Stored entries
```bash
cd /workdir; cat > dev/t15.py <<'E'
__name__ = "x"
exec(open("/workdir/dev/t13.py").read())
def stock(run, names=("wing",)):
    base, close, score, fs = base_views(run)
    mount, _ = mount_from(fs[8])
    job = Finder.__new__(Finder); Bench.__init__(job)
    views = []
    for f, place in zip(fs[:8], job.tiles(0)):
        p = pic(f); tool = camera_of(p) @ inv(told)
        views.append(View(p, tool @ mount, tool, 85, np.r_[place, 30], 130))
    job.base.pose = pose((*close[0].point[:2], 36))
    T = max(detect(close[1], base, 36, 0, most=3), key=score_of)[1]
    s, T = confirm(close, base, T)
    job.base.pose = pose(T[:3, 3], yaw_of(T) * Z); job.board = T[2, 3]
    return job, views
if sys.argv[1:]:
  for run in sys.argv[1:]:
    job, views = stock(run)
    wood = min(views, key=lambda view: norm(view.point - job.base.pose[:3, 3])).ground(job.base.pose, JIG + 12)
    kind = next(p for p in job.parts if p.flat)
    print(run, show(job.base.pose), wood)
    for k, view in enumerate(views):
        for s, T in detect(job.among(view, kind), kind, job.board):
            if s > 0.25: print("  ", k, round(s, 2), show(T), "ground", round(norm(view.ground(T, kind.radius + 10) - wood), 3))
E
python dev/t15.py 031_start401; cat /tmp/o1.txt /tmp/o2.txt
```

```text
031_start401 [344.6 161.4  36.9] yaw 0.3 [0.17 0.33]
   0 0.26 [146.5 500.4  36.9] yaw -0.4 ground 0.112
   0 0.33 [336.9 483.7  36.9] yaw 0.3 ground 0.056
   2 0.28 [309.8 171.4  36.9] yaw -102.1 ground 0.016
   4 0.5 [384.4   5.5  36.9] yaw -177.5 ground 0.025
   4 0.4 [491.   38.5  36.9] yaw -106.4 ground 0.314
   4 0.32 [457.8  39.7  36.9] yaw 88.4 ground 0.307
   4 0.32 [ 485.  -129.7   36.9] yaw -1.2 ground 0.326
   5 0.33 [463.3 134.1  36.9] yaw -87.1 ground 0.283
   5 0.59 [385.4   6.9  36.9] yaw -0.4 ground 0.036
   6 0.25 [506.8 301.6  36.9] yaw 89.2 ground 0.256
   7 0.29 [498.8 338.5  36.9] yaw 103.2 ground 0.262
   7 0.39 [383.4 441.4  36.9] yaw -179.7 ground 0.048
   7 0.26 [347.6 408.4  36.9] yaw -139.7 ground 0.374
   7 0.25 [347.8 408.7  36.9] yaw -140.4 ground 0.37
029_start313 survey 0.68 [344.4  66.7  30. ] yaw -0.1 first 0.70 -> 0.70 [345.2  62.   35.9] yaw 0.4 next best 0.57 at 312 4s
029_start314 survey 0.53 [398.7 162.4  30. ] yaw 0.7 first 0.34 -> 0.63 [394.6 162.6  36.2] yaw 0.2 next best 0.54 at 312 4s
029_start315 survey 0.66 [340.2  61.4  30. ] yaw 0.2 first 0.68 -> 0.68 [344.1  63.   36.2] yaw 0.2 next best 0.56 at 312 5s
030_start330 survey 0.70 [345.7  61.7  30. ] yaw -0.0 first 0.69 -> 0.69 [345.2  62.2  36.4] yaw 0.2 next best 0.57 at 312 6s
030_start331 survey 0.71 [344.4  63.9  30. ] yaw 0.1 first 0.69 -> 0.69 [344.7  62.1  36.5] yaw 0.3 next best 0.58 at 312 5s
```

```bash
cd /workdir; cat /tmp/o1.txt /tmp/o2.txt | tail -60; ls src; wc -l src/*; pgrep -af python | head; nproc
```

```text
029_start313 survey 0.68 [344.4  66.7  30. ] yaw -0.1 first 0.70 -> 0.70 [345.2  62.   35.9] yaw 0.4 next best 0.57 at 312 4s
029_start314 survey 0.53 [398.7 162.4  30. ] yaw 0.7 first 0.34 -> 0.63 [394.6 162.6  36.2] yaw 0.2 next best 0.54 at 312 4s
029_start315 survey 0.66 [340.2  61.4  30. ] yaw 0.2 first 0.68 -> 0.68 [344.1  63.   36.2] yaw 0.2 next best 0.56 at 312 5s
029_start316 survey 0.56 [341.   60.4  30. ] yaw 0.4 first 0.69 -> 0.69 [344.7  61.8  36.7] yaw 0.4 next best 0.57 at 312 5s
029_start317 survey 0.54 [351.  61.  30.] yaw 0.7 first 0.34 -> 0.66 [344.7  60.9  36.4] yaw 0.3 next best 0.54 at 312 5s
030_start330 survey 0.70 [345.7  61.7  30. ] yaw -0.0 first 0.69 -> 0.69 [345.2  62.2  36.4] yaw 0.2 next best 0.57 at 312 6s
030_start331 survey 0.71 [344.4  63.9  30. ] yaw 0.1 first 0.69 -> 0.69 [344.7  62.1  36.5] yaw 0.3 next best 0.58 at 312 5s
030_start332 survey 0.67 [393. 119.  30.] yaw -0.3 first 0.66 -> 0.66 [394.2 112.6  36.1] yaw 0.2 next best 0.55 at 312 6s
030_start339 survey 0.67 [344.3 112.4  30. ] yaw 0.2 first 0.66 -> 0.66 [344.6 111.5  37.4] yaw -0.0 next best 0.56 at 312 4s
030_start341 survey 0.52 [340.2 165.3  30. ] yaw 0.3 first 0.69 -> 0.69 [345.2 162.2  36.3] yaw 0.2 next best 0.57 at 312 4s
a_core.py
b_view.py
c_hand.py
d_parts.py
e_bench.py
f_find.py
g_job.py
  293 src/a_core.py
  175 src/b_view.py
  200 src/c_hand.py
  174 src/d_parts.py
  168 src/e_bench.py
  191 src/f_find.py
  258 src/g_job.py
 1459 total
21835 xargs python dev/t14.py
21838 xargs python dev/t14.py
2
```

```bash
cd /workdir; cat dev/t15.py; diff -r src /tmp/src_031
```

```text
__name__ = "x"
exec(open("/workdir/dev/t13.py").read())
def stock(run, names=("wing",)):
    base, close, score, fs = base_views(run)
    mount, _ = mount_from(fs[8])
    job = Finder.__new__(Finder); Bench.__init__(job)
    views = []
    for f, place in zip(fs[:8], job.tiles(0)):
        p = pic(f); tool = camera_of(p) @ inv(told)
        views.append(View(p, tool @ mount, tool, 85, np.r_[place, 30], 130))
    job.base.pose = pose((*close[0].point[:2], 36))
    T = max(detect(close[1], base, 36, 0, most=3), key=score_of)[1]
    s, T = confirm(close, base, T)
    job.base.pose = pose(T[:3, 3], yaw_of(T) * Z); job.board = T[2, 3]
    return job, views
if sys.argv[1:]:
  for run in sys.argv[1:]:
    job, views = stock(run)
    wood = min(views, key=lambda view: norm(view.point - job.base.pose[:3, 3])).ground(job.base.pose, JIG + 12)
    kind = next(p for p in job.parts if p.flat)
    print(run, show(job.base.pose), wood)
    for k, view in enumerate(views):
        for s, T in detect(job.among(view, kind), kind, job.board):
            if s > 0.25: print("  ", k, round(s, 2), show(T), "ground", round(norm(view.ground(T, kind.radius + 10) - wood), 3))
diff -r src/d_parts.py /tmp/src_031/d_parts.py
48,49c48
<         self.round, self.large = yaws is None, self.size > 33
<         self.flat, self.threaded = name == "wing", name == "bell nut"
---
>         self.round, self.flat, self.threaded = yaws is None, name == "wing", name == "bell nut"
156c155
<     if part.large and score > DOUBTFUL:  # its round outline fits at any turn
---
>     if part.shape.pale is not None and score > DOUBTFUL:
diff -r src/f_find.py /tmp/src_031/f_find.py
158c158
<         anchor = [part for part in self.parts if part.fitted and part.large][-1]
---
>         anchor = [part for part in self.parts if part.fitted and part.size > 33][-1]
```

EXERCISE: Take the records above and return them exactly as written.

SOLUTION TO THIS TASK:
```bash
cd /workdir; cat > dev/t15.py <<'E'
__name__ = "x"
exec(open("/workdir/dev/t13.py").read())
def stock(run, names=("wing",)):
    base, close, score, fs = base_views(run)
    mount, _ = mount_from(fs[8])
    job = Finder.__new__(Finder); Bench.__init__(job)
    views = []
    for f, place in zip(fs[:8], job.tiles(0)):
        p = pic(f); tool = camera_of(p) @ inv(told)
        views.append(View(p, tool @ mount, tool, 85, np.r_[place, 30], 130))
    job.base.pose = pose((*close[0].point[:2], 36))
    T = max(detect(close[1], base, 36, 0, most=3), key=score_of)[1]
    s, T = confirm(close, base, T)
    job.base.pose = pose(T[:3, 3], yaw_of(T) * Z); job.board = T[2, 3]
    return job, views
if sys.argv[1:]:
  for run in sys.argv[1:]:
    job, views = stock(run)
    wood = min(views, key=lambda view: norm(view.point - job.base.pose[:3, 3])).ground(job.base.pose, JIG + 12)
    kind = next(p for p in job.parts if p.flat)
    print(run, show(job.base.pose), wood)
    for k, view in enumerate(views):
        for s, T in detect(job.among(view, kind), kind, job.board):
            if s > 0.25: print("  ", k, round(s, 2), show(T), "ground", round(norm(view.ground(T, kind.radius + 10) - wood), 3))
E
python dev/t15.py 031_start401; cat /tmp/o1.txt /tmp/o2.txt
```

```text
031_start401 [344.6 161.4  36.9] yaw 0.3 [0.17 0.33]
   0 0.26 [146.5 500.4  36.9] yaw -0.4 ground 0.112
   0 0.33 [336.9 483.7  36.9] yaw 0.3 ground 0.056
   2 0.28 [309.8 171.4  36.9] yaw -102.1 ground 0.016
   4 0.5 [384.4   5.5  36.9] yaw -177.5 ground 0.025
   4 0.4 [491.   38.5  36.9] yaw -106.4 ground 0.314
   4 0.32 [457.8  39.7  36.9] yaw 88.4 ground 0.307
   4 0.32 [ 485.  -129.7   36.9] yaw -1.2 ground 0.326
   5 0.33 [463.3 134.1  36.9] yaw -87.1 ground 0.283
   5 0.59 [385.4   6.9  36.9] yaw -0.4 ground 0.036
   6 0.25 [506.8 301.6  36.9] yaw 89.2 ground 0.256
   7 0.29 [498.8 338.5  36.9] yaw 103.2 ground 0.262
   7 0.39 [383.4 441.4  36.9] yaw -179.7 ground 0.048
   7 0.26 [347.6 408.4  36.9] yaw -139.7 ground 0.374
   7 0.25 [347.8 408.7  36.9] yaw -140.4 ground 0.37
029_start313 survey 0.68 [344.4  66.7  30. ] yaw -0.1 first 0.70 -> 0.70 [345.2  62.   35.9] yaw 0.4 next best 0.57 at 312 4s
029_start314 survey 0.53 [398.7 162.4  30. ] yaw 0.7 first 0.34 -> 0.63 [394.6 162.6  36.2] yaw 0.2 next best 0.54 at 312 4s
029_start315 survey 0.66 [340.2  61.4  30. ] yaw 0.2 first 0.68 -> 0.68 [344.1  63.   36.2] yaw 0.2 next best 0.56 at 312 5s
030_start330 survey 0.70 [345.7  61.7  30. ] yaw -0.0 first 0.69 -> 0.69 [345.2  62.2  36.4] yaw 0.2 next best 0.57 at 312 6s
030_start331 survey 0.71 [344.4  63.9  30. ] yaw 0.1 first 0.69 -> 0.69 [344.7  62.1  36.5] yaw 0.3 next best 0.58 at 312 5s
```

```bash
cd /workdir; cat /tmp/o1.txt /tmp/o2.txt | tail -60; ls src; wc -l src/*; pgrep -af python | head; nproc
```

```text
029_start313 survey 0.68 [344.4  66.7  30. ] yaw -0.1 first 0.70 -> 0.70 [345.2  62.   35.9] yaw 0.4 next best 0.57 at 312 4s
029_start314 survey 0.53 [398.7 162.4  30. ] yaw 0.7 first 0.34 -> 0.63 [394.6 162.6  36.2] yaw 0.2 next best 0.54 at 312 4s
029_start315 survey 0.66 [340.2  61.4  30. ] yaw 0.2 first 0.68 -> 0.68 [344.1  63.   36.2] yaw 0.2 next best 0.56 at 312 5s
029_start316 survey 0.56 [341.   60.4  30. ] yaw 0.4 first 0.69 -> 0.69 [344.7  61.8  36.7] yaw 0.4 next best 0.57 at 312 5s
029_start317 survey 0.54 [351.  61.  30.] yaw 0.7 first 0.34 -> 0.66 [344.7  60.9  36.4] yaw 0.3 next best 0.54 at 312 5s
030_start330 survey 0.70 [345.7  61.7  30. ] yaw -0.0 first 0.69 -> 0.69 [345.2  62.2  36.4] yaw 0.2 next best 0.57 at 312 6s
030_start331 survey 0.71 [344.4  63.9  30. ] yaw 0.1 first 0.69 -> 0.69 [344.7  62.1  36.5] yaw 0.3 next best 0.58 at 312 5s
030_start332 survey 0.67 [393. 119.  30.] yaw -0.3 first 0.66 -> 0.66 [394.2 112.6  36.1] yaw 0.2 next best 0.55 at 312 6s
030_start339 survey 0.67 [344.3 112.4  30. ] yaw 0.2 first 0.66 -> 0.66 [344.6 111.5  37.4] yaw -0.0 next best 0.56 at 312 4s
030_start341 survey 0.52 [340.2 165.3  30. ] yaw 0.3 first 0.69 -> 0.69 [345.2 162.2  36.3] yaw 0.2 next best 0.57 at 312 4s
a_core.py
b_view.py
c_hand.py
d_parts.py
e_bench.py
f_find.py
g_job.py
  293 src/a_core.py
  175 src/b_view.py
  200 src/c_hand.py
  174 src/d_parts.py
  168 src/e_bench.py
  191 src/f_find.py
  258 src/g_job.py
 1459 total
21835 xargs python dev/t14.py
21838 xargs python dev/t14.py
2
```

```bash
cd /workdir; cat dev/t15.py; diff -r src /tmp/src_031
```

```text
__name__ = "x"
exec(open("/workdir/dev/t13.py").read())
def stock(run, names=("wing",)):
    base, close, score, fs = base_views(run)
    mount, _ = mount_from(fs[8])
    job = Finder.__new__(Finder); Bench.__init__(job)
    views = []
    for f, place in zip(fs[:8], job.tiles(0)):
        p = pic(f); tool = camera_of(p) @ inv(told)
        views.append(View(p, tool @ mount, tool, 85, np.r_[place, 30], 130))
    job.base.pose = pose((*close[0].point[:2], 36))
    T = max(detect(close[1], base, 36, 0, most=3), key=score_of)[1]
    s, T = confirm(close, base, T)
    job.base.pose = pose(T[:3, 3], yaw_of(T) * Z); job.board = T[2, 3]
    return job, views
if sys.argv[1:]:
  for run in sys.argv[1:]:
    job, views = stock(run)
    wood = min(views, key=lambda view: norm(view.point - job.base.pose[:3, 3])).ground(job.base.pose, JIG + 12)
    kind = next(p for p in job.parts if p.flat)
    print(run, show(job.base.pose), wood)
    for k, view in enumerate(views):
        for s, T in detect(job.among(view, kind), kind, job.board):
            if s > 0.25: print("  ", k, round(s, 2), show(T), "ground", round(norm(view.ground(T, kind.radius + 10) - wood), 3))
diff -r src/d_parts.py /tmp/src_031/d_parts.py
48,49c48
<         self.round, self.large = yaws is None, self.size > 33
<         self.flat, self.threaded = name == "wing", name == "bell nut"
---
>         self.round, self.flat, self.threaded = yaws is None, name == "wing", name == "bell nut"
156c155
<     if part.large and score > DOUBTFUL:  # its round outline fits at any turn
---
>     if part.shape.pale is not None and score > DOUBTFUL:
diff -r src/f_find.py /tmp/src_031/f_find.py
158c158
<         anchor = [part for part in self.parts if part.fitted and part.large][-1]
---
>         anchor = [part for part in self.parts if part.fitted and part.size > 33][-1]
```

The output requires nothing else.